In the Church of Corinth the Holy Spirit reveals his presence by giving many believers spiritual gifts. All marvel when some of them, touched by the Spirit, begin praising God with words understood by no one. They feel still more the presence of God when a prophet reveals to some of them what is on their conscience or gives to some one a special message from God.

Paul intervenes in two ways. First to establish order. Pagans went wild in the frenzied celebration of their feasts, while the Spirit makes everyone more responsible. When a frenzied individual cried out something senseless or scandalous, it was proof that he was not inspired.

Paul reminds us that the gifts of the Spirit (sometimes called charisms) have several as pects. They are gifts, especially evident in miracles. But they are also mi nis tries (v. 5), that is services, as is evident in the leading of a community. These should also be called works, because in them a person must not praise himself, but all must be seen as the work of God.

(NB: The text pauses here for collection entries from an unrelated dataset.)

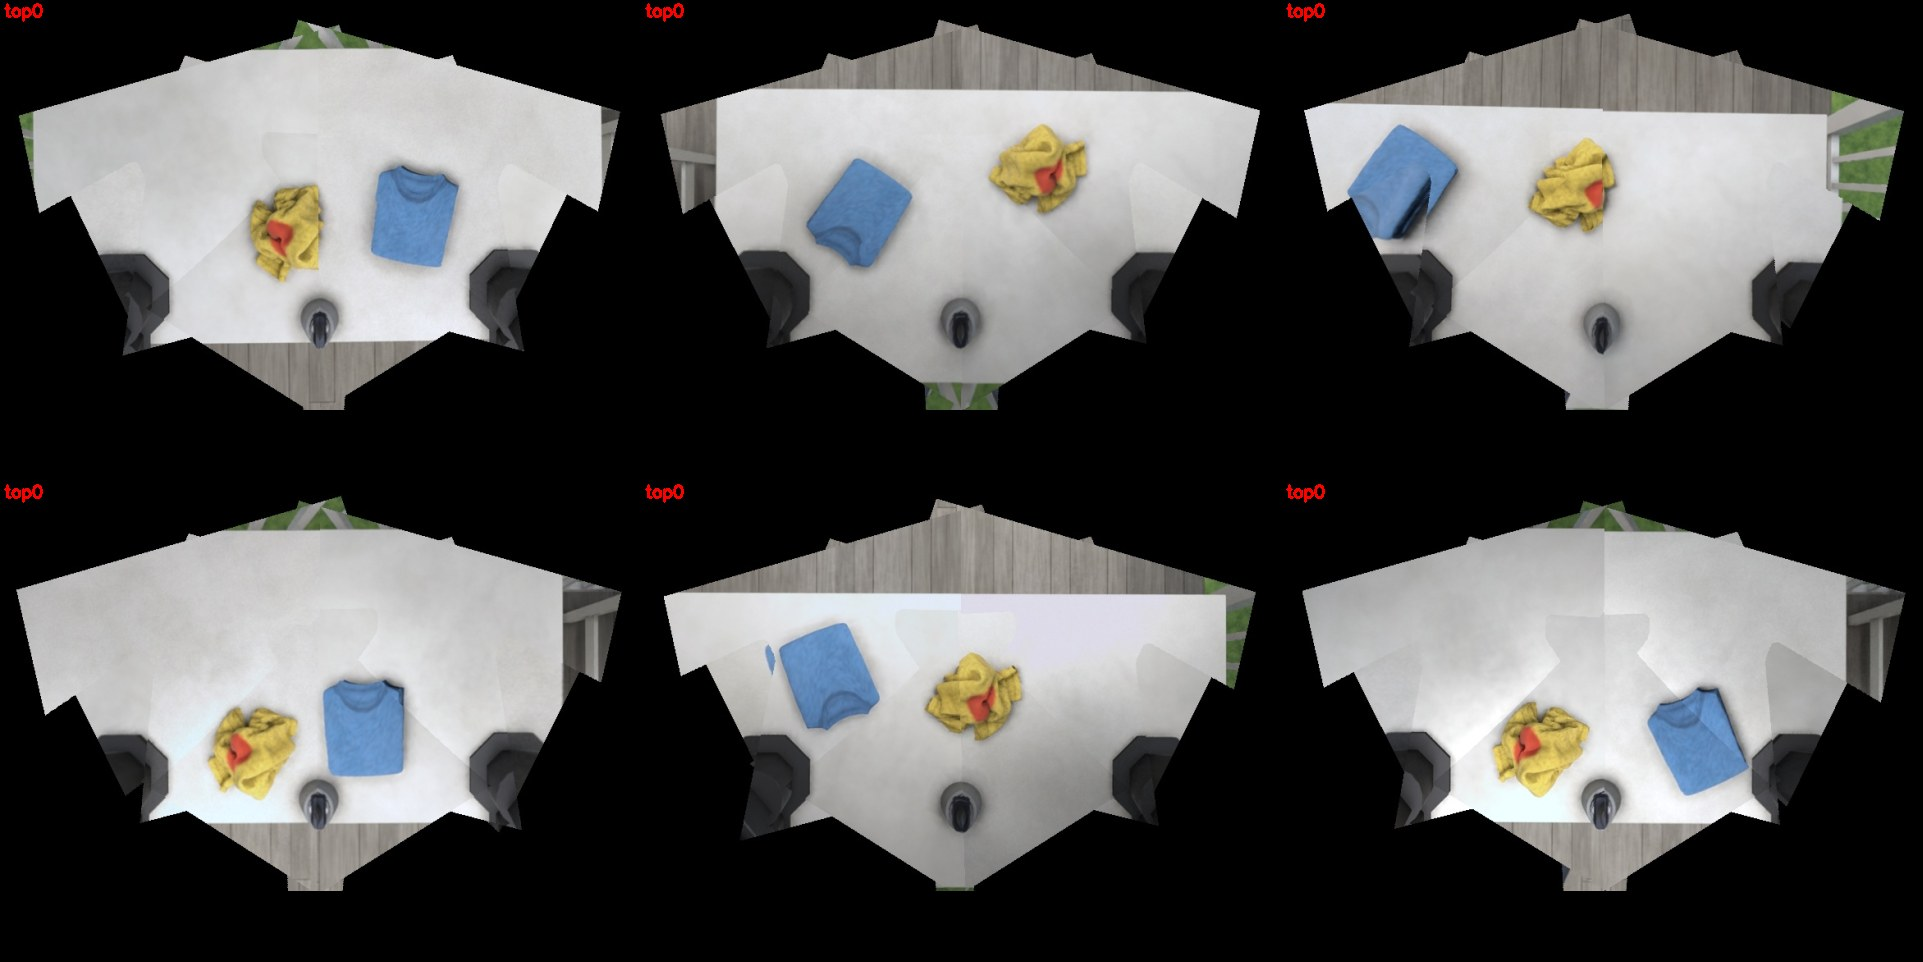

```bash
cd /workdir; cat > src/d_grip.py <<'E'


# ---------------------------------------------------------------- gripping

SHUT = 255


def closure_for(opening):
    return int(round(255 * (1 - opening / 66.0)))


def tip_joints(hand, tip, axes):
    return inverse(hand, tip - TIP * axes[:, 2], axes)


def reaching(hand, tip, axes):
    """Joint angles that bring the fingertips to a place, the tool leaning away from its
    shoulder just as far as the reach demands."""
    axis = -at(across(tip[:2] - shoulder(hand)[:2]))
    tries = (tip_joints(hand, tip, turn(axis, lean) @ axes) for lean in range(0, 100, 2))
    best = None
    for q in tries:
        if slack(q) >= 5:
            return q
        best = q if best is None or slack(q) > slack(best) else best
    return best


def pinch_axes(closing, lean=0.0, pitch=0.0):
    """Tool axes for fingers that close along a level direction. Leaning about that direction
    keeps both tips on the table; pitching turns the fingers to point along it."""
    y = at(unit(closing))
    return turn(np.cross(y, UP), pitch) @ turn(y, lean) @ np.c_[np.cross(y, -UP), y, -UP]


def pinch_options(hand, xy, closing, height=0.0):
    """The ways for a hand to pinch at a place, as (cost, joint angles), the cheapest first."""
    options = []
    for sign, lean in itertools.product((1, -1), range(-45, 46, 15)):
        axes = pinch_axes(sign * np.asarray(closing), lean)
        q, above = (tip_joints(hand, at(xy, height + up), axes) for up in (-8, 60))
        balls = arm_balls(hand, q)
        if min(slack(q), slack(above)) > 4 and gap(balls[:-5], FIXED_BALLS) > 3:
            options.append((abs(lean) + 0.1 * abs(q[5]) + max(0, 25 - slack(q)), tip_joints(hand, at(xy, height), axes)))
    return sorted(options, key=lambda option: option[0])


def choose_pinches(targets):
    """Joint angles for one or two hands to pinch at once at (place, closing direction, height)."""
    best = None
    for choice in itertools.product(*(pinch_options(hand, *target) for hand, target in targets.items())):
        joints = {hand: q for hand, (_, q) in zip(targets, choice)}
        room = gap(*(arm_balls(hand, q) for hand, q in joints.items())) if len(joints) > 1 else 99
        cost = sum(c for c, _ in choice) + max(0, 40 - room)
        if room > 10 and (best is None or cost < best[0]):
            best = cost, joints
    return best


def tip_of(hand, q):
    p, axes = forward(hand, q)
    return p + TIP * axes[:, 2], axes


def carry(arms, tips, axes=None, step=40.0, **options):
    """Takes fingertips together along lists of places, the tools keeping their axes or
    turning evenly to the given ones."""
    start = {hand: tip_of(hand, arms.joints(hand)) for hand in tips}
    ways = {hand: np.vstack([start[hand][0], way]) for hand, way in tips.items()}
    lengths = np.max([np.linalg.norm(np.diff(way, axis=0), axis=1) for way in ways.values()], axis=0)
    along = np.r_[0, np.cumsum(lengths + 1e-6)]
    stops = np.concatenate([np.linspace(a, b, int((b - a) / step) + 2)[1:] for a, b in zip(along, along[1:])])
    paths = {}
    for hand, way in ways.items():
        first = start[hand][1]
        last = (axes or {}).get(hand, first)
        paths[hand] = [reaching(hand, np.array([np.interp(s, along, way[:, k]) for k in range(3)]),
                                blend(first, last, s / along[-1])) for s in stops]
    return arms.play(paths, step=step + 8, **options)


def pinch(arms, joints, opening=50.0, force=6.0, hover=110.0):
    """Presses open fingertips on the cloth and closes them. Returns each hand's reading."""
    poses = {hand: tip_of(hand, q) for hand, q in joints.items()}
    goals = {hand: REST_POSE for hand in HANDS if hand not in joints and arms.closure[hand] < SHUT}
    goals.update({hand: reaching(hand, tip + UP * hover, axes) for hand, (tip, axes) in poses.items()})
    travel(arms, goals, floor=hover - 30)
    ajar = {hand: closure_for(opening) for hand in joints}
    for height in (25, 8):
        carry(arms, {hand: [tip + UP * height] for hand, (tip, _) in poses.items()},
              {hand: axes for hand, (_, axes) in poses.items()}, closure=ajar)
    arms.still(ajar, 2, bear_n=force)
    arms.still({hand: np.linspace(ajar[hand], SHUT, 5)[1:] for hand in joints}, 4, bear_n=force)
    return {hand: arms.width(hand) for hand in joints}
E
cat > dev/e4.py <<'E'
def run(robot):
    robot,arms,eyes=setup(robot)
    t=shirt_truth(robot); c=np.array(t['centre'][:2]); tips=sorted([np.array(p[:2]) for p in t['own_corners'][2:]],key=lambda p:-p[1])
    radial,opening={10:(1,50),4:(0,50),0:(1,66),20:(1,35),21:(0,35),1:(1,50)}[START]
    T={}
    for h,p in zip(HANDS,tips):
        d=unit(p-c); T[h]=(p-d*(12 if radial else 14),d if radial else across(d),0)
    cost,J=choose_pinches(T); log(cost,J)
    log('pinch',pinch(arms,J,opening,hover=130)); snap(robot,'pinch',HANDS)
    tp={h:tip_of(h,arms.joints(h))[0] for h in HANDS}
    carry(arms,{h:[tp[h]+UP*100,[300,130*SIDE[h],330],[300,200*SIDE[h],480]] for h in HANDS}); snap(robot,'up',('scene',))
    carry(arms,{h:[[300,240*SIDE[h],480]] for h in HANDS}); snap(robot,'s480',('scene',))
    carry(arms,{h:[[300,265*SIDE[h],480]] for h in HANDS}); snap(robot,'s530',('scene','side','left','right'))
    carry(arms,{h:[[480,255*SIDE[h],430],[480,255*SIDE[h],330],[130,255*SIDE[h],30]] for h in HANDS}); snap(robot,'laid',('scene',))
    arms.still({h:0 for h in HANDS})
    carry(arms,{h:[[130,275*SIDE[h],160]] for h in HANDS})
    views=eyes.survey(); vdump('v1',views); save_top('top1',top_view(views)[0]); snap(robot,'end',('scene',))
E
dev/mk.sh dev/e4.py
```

If Paul said that these services come from Christ, people might think that most important in the Church is the authority of those who govern in the name of Christ and at times are considered his “vicars.” Yet these gifts and ministries are also related to the Holy Spirit. The Spirit blows where he pleases and multiplies, among believers of simple heart, gifts and initiatives that renew the church. The mission of the ministers (bishops, priests or lay ministers) is not only to govern and command the Church, but also to recognize the true work of the Spirit in the community.

Who gives to each one as he so desires (v. 11). The Spirit gives the Church what it needs at the right place and the right time. These paragraphs reveal the concerns of the Church of that time, very different from ours today. Now the Spirit reminds the Church of its mission in the world. Many believers possess gifts that, without being apparent in miracles, inspire their exemplary and fruitful lives. Whereas, in those early times, the newly converted Christians discovered that God was among them. Through gifts of prophecy, wisdom, teaching, the Church unfolded day by day the innumerable consequences of the death and resurrection of Christ.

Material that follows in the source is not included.